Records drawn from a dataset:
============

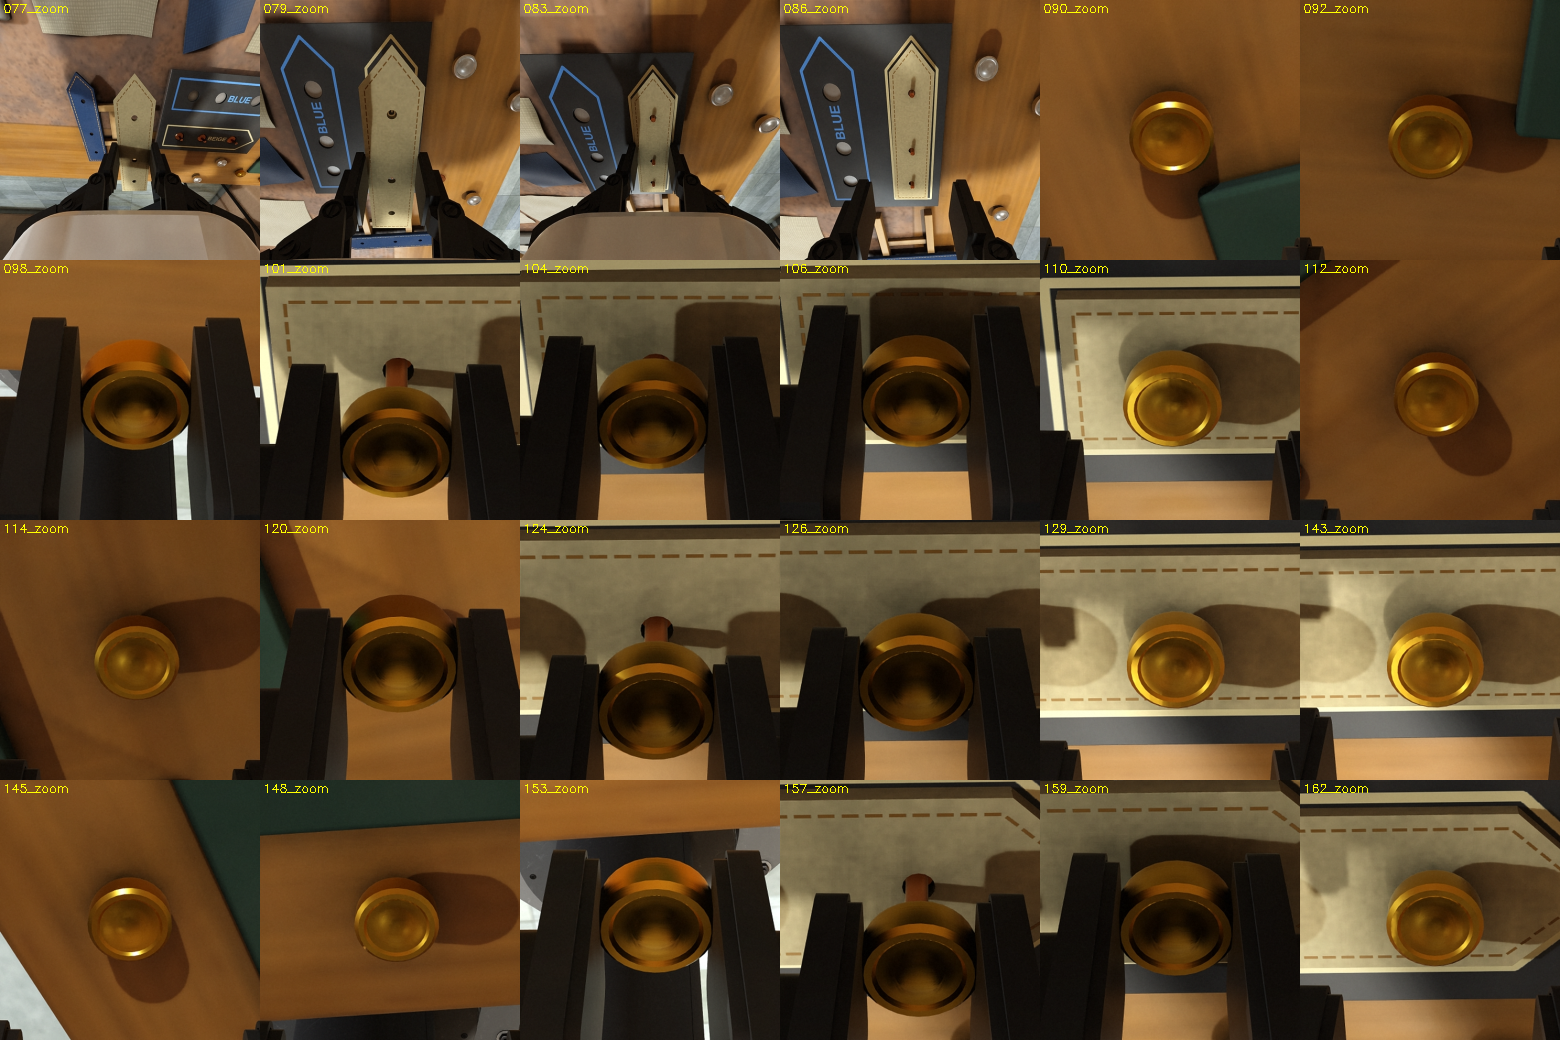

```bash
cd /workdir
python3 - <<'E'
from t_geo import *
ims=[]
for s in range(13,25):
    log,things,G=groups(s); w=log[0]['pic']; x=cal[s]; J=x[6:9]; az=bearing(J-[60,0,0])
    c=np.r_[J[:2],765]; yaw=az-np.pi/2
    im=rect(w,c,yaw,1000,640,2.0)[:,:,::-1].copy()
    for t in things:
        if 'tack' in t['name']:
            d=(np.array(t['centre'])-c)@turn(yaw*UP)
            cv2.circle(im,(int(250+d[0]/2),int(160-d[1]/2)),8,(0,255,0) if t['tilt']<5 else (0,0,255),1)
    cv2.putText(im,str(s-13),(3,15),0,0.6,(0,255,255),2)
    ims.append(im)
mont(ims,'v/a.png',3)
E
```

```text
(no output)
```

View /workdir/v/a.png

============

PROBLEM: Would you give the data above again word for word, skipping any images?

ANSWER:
```bash
cd /workdir
python3 - <<'E'
from t_geo import *
ims=[]
for s in range(13,25):
    log,things,G=groups(s); w=log[0]['pic']; x=cal[s]; J=x[6:9]; az=bearing(J-[60,0,0])
    c=np.r_[J[:2],765]; yaw=az-np.pi/2
    im=rect(w,c,yaw,1000,640,2.0)[:,:,::-1].copy()
    for t in things:
        if 'tack' in t['name']:
            d=(np.array(t['centre'])-c)@turn(yaw*UP)
            cv2.circle(im,(int(250+d[0]/2),int(160-d[1]/2)),8,(0,255,0) if t['tilt']<5 else (0,0,255),1)
    cv2.putText(im,str(s-13),(3,15),0,0.6,(0,255,255),2)
    ims.append(im)
mont(ims,'v/a.png',3)
E
```

```text
(no output)
```

View /workdir/v/a.png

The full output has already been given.